Modelling the sinoatrial node across the scales: the role of heterogeneity in pacemaking and atrial driving

During a human being’s life, the heart beats on average 2 to 3 billion times. At each cycle, the primary pacemaker of the heart – the sinoatrial node – automatically depolarizes and excites the atria. The stimulus then travels along the cardiac conduction system and spreads to the ventricles, determining contraction. Why the sinoatrial node is able to show spontaneous and rhythmic electrical activity, as well as how it manages to drive the surrounding tissue, is still in-completely understood. The contribution of neural control to the physiology and pathology of the sinoatrial node is even less known. All this limits the chances of preventing and treating diseases originating from the disruption of these mechanisms, as it happens during aging.
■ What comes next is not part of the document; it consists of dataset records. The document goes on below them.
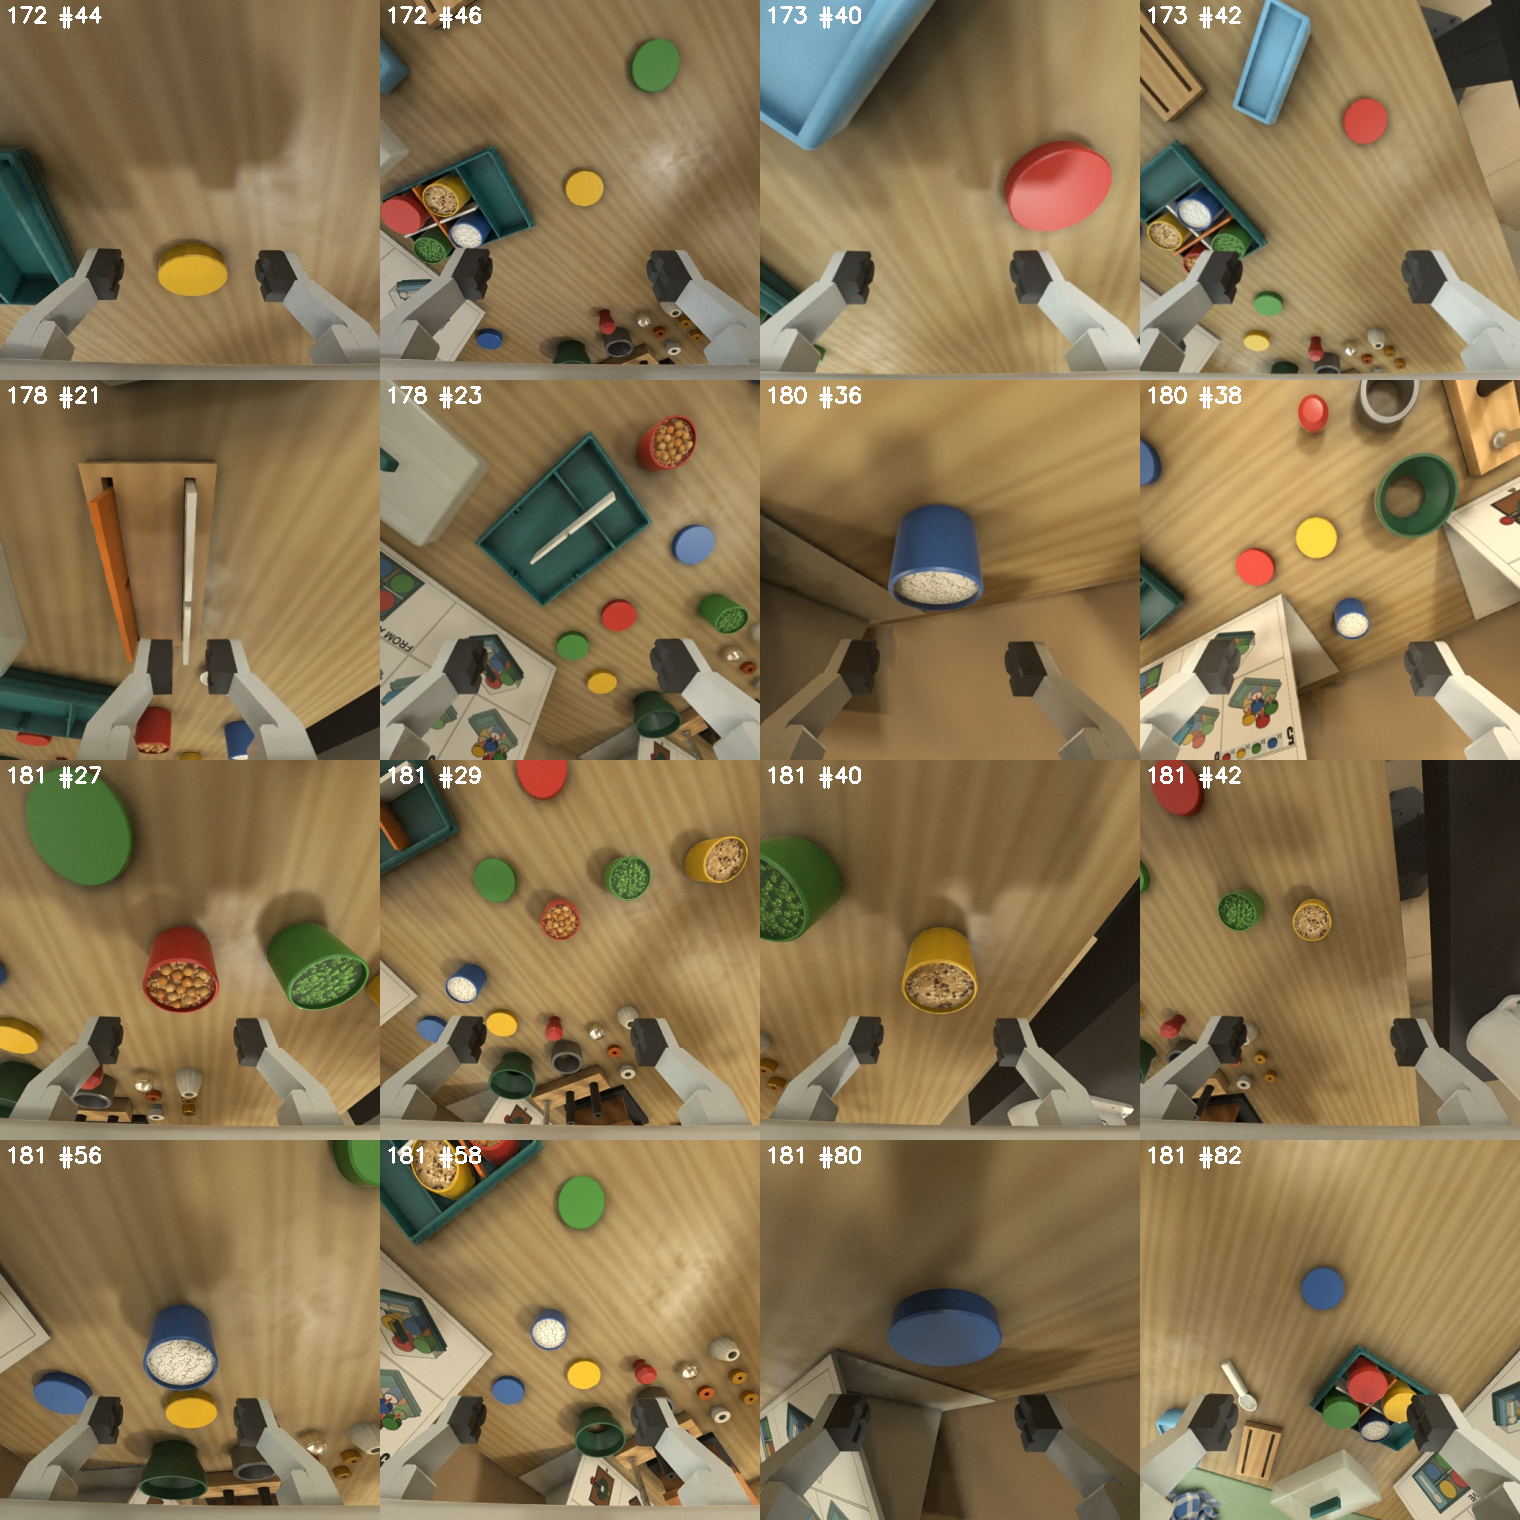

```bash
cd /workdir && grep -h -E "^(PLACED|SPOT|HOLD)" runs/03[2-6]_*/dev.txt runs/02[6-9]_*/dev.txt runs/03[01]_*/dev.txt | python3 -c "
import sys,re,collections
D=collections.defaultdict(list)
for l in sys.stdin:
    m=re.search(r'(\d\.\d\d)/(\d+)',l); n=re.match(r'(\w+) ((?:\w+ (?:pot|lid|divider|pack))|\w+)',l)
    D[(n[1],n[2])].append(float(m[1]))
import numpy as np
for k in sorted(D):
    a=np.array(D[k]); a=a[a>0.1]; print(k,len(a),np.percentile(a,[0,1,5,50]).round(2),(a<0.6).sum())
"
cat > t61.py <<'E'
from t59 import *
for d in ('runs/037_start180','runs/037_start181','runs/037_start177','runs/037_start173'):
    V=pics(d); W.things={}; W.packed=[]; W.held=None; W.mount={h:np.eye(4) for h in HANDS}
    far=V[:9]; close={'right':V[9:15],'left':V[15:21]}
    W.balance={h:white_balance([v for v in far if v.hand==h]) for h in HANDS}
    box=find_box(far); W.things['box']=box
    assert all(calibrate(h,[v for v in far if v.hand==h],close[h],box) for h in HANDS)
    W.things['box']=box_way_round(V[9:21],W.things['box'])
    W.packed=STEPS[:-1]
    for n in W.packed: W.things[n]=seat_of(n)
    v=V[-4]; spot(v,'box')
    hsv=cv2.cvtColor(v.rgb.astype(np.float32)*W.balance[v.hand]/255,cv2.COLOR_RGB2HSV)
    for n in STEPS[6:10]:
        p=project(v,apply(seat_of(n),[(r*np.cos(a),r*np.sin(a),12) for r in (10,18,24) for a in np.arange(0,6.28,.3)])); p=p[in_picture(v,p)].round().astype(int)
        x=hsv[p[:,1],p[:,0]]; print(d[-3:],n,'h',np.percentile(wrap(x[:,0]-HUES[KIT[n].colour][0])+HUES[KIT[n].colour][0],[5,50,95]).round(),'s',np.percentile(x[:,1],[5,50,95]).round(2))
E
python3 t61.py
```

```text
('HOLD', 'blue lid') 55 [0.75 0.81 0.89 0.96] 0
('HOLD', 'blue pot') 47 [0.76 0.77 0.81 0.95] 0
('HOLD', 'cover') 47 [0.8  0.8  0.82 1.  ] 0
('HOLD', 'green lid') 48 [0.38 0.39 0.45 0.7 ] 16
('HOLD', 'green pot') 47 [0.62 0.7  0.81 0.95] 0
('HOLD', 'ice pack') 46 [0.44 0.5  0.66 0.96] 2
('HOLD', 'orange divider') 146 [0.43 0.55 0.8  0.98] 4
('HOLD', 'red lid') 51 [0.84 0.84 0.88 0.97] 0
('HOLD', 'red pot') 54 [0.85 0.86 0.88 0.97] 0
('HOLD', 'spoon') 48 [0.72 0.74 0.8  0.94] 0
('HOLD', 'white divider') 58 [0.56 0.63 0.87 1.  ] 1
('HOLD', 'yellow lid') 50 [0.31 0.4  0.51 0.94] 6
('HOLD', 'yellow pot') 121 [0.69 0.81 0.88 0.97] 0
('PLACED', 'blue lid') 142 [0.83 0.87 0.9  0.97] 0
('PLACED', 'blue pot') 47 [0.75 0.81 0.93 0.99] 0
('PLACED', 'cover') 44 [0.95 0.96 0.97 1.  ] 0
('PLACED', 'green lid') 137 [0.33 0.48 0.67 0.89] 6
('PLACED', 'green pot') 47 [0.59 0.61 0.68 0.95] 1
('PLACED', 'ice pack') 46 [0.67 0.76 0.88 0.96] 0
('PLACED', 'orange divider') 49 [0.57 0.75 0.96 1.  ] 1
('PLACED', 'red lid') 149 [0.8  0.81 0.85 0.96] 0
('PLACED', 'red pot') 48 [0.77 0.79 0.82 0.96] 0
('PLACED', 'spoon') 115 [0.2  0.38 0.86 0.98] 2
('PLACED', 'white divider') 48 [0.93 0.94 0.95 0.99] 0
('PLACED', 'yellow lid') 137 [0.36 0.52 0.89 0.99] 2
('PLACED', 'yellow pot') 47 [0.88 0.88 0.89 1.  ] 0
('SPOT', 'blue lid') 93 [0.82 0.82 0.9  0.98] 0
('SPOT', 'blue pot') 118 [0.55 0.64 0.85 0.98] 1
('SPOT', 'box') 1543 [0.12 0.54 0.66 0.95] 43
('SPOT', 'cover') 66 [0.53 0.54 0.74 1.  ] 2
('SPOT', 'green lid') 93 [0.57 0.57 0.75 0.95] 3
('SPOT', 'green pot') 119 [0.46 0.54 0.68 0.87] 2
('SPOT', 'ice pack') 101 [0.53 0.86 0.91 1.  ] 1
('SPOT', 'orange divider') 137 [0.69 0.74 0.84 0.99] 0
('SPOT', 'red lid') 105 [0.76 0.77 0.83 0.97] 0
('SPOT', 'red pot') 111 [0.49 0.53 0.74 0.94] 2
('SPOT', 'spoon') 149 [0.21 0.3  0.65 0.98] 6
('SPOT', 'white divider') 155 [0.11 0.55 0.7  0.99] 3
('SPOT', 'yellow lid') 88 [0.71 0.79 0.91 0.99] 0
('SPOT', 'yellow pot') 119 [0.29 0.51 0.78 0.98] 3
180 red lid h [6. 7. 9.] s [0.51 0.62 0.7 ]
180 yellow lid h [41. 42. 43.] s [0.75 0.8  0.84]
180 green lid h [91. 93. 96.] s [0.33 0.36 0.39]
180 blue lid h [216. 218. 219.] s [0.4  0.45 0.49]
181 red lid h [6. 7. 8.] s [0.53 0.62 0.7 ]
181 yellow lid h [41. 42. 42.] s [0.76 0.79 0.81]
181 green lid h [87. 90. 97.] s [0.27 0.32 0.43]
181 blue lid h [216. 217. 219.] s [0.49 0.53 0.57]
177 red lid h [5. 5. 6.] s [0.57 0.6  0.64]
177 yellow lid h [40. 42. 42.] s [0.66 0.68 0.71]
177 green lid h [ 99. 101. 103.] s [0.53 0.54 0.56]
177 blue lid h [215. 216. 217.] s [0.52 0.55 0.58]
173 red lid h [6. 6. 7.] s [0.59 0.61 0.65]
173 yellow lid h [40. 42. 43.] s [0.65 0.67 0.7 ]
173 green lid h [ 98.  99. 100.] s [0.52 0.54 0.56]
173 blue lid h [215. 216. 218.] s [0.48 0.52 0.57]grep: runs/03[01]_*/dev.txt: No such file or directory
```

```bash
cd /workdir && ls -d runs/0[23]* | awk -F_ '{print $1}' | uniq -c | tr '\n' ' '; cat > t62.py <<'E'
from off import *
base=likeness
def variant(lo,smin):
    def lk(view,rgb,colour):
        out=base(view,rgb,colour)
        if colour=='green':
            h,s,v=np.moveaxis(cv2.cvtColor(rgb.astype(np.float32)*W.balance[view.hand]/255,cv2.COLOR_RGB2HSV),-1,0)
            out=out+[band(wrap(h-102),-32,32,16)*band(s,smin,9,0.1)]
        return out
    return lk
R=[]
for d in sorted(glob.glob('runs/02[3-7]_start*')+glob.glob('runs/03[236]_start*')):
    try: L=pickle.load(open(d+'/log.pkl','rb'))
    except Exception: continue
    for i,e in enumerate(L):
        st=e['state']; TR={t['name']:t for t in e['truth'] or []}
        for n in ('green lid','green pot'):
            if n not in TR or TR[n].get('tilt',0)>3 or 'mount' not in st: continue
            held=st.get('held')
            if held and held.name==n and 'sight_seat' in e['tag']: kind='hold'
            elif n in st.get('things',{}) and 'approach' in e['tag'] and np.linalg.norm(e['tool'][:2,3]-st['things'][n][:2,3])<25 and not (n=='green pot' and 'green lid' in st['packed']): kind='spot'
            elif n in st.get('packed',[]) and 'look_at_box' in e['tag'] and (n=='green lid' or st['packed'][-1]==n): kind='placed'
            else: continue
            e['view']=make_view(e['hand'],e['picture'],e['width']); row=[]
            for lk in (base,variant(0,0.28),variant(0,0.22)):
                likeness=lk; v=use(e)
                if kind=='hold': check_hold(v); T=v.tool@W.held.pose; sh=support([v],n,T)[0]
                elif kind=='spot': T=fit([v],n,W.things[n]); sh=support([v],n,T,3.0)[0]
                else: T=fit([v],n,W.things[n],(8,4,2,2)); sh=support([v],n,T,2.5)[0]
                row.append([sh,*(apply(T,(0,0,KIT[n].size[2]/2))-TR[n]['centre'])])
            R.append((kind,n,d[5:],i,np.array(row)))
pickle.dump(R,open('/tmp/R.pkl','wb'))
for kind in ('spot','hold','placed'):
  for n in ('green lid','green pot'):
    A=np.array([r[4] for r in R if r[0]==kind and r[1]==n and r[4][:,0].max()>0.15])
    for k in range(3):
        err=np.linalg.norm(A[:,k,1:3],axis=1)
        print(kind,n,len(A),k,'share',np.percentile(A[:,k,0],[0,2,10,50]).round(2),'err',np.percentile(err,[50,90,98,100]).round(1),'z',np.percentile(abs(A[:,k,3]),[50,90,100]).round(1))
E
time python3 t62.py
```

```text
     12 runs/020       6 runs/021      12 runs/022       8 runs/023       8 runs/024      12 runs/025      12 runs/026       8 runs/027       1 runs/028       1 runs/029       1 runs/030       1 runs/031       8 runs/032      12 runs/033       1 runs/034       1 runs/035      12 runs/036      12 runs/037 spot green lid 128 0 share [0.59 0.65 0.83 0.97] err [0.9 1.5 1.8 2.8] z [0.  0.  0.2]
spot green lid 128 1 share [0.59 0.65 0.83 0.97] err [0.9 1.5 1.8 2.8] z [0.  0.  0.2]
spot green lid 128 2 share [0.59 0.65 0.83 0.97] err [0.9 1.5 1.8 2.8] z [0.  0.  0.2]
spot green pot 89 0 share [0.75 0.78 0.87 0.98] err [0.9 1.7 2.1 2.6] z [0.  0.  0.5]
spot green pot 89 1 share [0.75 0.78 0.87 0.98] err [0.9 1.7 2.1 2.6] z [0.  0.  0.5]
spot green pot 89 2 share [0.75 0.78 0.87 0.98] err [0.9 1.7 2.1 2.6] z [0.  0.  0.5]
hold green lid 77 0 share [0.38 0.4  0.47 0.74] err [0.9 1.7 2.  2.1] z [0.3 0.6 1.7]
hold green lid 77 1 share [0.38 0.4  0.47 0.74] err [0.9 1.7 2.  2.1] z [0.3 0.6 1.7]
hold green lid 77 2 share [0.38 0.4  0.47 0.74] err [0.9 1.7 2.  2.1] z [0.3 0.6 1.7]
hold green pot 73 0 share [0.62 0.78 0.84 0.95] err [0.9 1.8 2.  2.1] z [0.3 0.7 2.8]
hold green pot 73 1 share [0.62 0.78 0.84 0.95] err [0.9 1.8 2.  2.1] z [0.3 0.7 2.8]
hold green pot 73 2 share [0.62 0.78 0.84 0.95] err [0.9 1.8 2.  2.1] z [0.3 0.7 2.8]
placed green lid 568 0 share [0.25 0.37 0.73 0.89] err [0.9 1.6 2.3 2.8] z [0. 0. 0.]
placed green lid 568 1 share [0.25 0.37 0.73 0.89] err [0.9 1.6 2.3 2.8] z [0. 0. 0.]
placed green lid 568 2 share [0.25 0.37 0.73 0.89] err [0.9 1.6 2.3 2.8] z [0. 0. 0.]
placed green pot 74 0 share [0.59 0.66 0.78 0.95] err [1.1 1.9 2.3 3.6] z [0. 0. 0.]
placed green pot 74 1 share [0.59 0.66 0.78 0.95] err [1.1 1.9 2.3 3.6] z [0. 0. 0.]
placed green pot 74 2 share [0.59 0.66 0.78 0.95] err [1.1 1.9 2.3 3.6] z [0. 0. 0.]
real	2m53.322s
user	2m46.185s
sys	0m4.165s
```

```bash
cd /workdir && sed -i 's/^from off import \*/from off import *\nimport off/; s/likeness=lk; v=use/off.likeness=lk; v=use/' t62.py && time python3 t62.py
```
In this dissertation, the sub-cellular, cellular, tissue and organism levels of cardiac pacemaking are investigated using computational models and heart rate variability analysis. In particular, the aim of this work is that of providing quantitative information about the role of heterogeneity in sinoatrial node functioning. In summary, the main results show that heterogeneity I) regulates the relative contribution of ion channels and intracellular calcium handling to the beating rate; II) increases the robustness of the sinoatrial node in originating the heartbeat and propagating it to the atrium, in both physiological and pathological conditions and III) vagal nerve stimulation stabilizes spectral heart rate variability metrics and promotes heart rate reduction and variability after myocardial infarction in pigs. In conclusion, this PhD dissertation represent a step forward in the comprehension of fundamental aspects of cardiac pacemaking.